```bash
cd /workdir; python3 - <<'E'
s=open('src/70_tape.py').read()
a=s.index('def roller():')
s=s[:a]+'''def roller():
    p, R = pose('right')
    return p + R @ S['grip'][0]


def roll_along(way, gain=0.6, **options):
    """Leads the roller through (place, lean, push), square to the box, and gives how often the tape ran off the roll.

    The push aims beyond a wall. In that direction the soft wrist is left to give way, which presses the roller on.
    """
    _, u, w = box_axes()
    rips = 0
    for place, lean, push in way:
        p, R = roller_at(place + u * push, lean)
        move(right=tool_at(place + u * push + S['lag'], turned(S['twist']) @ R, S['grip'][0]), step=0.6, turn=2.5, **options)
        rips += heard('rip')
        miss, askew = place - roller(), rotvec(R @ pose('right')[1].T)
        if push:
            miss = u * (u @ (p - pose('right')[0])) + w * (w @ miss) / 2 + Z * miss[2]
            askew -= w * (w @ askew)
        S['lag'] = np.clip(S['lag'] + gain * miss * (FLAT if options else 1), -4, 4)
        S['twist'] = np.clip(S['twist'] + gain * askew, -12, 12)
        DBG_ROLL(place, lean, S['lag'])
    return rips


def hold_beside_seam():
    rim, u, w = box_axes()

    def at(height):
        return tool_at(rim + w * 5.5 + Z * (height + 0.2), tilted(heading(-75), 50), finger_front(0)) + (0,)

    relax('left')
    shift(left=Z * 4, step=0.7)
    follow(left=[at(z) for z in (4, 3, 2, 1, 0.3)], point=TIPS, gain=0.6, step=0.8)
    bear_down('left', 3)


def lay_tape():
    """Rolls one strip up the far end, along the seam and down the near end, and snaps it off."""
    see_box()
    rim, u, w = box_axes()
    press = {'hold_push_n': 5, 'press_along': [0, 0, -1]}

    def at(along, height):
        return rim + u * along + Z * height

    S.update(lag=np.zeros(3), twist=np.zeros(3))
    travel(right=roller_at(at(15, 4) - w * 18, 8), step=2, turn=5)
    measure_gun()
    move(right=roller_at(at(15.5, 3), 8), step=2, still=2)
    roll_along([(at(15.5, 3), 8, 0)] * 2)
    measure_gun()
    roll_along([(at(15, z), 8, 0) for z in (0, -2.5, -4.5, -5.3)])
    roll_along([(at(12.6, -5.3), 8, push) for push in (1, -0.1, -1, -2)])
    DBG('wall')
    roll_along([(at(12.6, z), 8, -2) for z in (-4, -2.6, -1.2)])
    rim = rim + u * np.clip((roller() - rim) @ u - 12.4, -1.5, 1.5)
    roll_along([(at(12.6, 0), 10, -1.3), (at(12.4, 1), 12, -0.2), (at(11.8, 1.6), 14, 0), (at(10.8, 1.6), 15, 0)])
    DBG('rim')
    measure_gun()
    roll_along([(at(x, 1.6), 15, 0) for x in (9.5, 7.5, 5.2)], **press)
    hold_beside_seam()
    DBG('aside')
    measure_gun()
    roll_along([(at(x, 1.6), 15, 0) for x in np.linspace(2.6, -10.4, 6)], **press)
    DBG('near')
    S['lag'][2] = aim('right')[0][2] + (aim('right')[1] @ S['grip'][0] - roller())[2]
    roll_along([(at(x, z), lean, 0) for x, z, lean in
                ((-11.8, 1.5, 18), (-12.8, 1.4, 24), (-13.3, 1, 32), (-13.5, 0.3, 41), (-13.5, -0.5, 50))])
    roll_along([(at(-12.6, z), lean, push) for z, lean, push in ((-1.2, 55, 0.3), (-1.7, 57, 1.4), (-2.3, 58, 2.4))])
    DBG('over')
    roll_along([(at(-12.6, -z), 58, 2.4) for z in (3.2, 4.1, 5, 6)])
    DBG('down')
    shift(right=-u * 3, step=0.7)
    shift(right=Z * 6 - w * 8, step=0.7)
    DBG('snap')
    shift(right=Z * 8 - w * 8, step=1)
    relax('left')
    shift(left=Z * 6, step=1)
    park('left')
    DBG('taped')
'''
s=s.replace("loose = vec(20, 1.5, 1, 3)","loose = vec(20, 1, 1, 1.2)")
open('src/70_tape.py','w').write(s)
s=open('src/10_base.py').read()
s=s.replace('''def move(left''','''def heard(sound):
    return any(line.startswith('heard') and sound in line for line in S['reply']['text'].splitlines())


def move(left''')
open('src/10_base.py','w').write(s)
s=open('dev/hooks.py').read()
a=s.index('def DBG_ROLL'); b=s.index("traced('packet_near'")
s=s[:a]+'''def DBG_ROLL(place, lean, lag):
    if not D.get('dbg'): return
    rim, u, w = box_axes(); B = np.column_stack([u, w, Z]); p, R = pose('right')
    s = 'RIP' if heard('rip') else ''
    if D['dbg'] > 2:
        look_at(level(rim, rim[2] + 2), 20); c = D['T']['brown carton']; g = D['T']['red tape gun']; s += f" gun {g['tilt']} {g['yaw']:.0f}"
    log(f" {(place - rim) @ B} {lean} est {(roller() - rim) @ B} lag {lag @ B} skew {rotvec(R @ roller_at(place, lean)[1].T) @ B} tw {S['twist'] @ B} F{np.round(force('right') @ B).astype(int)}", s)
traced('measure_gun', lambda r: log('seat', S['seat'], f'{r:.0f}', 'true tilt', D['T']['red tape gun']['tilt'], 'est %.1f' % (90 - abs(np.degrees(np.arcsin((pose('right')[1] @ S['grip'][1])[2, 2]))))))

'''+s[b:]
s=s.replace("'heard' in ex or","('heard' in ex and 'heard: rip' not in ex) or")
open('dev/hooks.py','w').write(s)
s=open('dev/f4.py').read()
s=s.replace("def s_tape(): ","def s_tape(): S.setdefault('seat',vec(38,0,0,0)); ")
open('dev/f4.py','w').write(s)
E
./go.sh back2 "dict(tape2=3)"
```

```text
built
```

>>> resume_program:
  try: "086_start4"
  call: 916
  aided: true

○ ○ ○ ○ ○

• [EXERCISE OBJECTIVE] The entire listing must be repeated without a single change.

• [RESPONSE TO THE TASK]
```bash
cd /workdir; python3 - <<'E'
s=open('src/70_tape.py').read()
a=s.index('def roller():')
s=s[:a]+'''def roller():
    p, R = pose('right')
    return p + R @ S['grip'][0]


def roll_along(way, gain=0.6, **options):
    """Leads the roller through (place, lean, push), square to the box, and gives how often the tape ran off the roll.

    The push aims beyond a wall. In that direction the soft wrist is left to give way, which presses the roller on.
    """
    _, u, w = box_axes()
    rips = 0
    for place, lean, push in way:
        p, R = roller_at(place + u * push, lean)
        move(right=tool_at(place + u * push + S['lag'], turned(S['twist']) @ R, S['grip'][0]), step=0.6, turn=2.5, **options)
        rips += heard('rip')
        miss, askew = place - roller(), rotvec(R @ pose('right')[1].T)
        if push:
            miss = u * (u @ (p - pose('right')[0])) + w * (w @ miss) / 2 + Z * miss[2]
            askew -= w * (w @ askew)
        S['lag'] = np.clip(S['lag'] + gain * miss * (FLAT if options else 1), -4, 4)
        S['twist'] = np.clip(S['twist'] + gain * askew, -12, 12)
        DBG_ROLL(place, lean, S['lag'])
    return rips


def hold_beside_seam():
    rim, u, w = box_axes()

    def at(height):
        return tool_at(rim + w * 5.5 + Z * (height + 0.2), tilted(heading(-75), 50), finger_front(0)) + (0,)

    relax('left')
    shift(left=Z * 4, step=0.7)
    follow(left=[at(z) for z in (4, 3, 2, 1, 0.3)], point=TIPS, gain=0.6, step=0.8)
    bear_down('left', 3)


def lay_tape():
    """Rolls one strip up the far end, along the seam and down the near end, and snaps it off."""
    see_box()
    rim, u, w = box_axes()
    press = {'hold_push_n': 5, 'press_along': [0, 0, -1]}

    def at(along, height):
        return rim + u * along + Z * height

    S.update(lag=np.zeros(3), twist=np.zeros(3))
    travel(right=roller_at(at(15, 4) - w * 18, 8), step=2, turn=5)
    measure_gun()
    move(right=roller_at(at(15.5, 3), 8), step=2, still=2)
    roll_along([(at(15.5, 3), 8, 0)] * 2)
    measure_gun()
    roll_along([(at(15, z), 8, 0) for z in (0, -2.5, -4.5, -5.3)])
    roll_along([(at(12.6, -5.3), 8, push) for push in (1, -0.1, -1, -2)])
    DBG('wall')
    roll_along([(at(12.6, z), 8, -2) for z in (-4, -2.6, -1.2)])
    rim = rim + u * np.clip((roller() - rim) @ u - 12.4, -1.5, 1.5)
    roll_along([(at(12.6, 0), 10, -1.3), (at(12.4, 1), 12, -0.2), (at(11.8, 1.6), 14, 0), (at(10.8, 1.6), 15, 0)])
    DBG('rim')
    measure_gun()
    roll_along([(at(x, 1.6), 15, 0) for x in (9.5, 7.5, 5.2)], **press)
    hold_beside_seam()
    DBG('aside')
    measure_gun()
    roll_along([(at(x, 1.6), 15, 0) for x in np.linspace(2.6, -10.4, 6)], **press)
    DBG('near')
    S['lag'][2] = aim('right')[0][2] + (aim('right')[1] @ S['grip'][0] - roller())[2]
    roll_along([(at(x, z), lean, 0) for x, z, lean in
                ((-11.8, 1.5, 18), (-12.8, 1.4, 24), (-13.3, 1, 32), (-13.5, 0.3, 41), (-13.5, -0.5, 50))])
    roll_along([(at(-12.6, z), lean, push) for z, lean, push in ((-1.2, 55, 0.3), (-1.7, 57, 1.4), (-2.3, 58, 2.4))])
    DBG('over')
    roll_along([(at(-12.6, -z), 58, 2.4) for z in (3.2, 4.1, 5, 6)])
    DBG('down')
    shift(right=-u * 3, step=0.7)
    shift(right=Z * 6 - w * 8, step=0.7)
    DBG('snap')
    shift(right=Z * 8 - w * 8, step=1)
    relax('left')
    shift(left=Z * 6, step=1)
    park('left')
    DBG('taped')
'''
s=s.replace("loose = vec(20, 1.5, 1, 3)","loose = vec(20, 1, 1, 1.2)")
open('src/70_tape.py','w').write(s)
s=open('src/10_base.py').read()
s=s.replace('''def move(left''','''def heard(sound):
    return any(line.startswith('heard') and sound in line for line in S['reply']['text'].splitlines())


def move(left''')
open('src/10_base.py','w').write(s)
s=open('dev/hooks.py').read()
a=s.index('def DBG_ROLL'); b=s.index("traced('packet_near'")
s=s[:a]+'''def DBG_ROLL(place, lean, lag):
    if not D.get('dbg'): return
    rim, u, w = box_axes(); B = np.column_stack([u, w, Z]); p, R = pose('right')
    s = 'RIP' if heard('rip') else ''
    if D['dbg'] > 2:
        look_at(level(rim, rim[2] + 2), 20); c = D['T']['brown carton']; g = D['T']['red tape gun']; s += f" gun {g['tilt']} {g['yaw']:.0f}"
    log(f" {(place - rim) @ B} {lean} est {(roller() - rim) @ B} lag {lag @ B} skew {rotvec(R @ roller_at(place, lean)[1].T) @ B} tw {S['twist'] @ B} F{np.round(force('right') @ B).astype(int)}", s)
traced('measure_gun', lambda r: log('seat', S['seat'], f'{r:.0f}', 'true tilt', D['T']['red tape gun']['tilt'], 'est %.1f' % (90 - abs(np.degrees(np.arcsin((pose('right')[1] @ S['grip'][1])[2, 2]))))))

'''+s[b:]
s=s.replace("'heard' in ex or","('heard' in ex and 'heard: rip' not in ex) or")
open('dev/hooks.py','w').write(s)
s=open('dev/f4.py').read()
s=s.replace("def s_tape(): ","def s_tape(): S.setdefault('seat',vec(38,0,0,0)); ")
open('dev/f4.py','w').write(s)
E
./go.sh back2 "dict(tape2=3)"
```

```text
built
```

>>> resume_program:
  try: "086_start4"
  call: 916
  aided: true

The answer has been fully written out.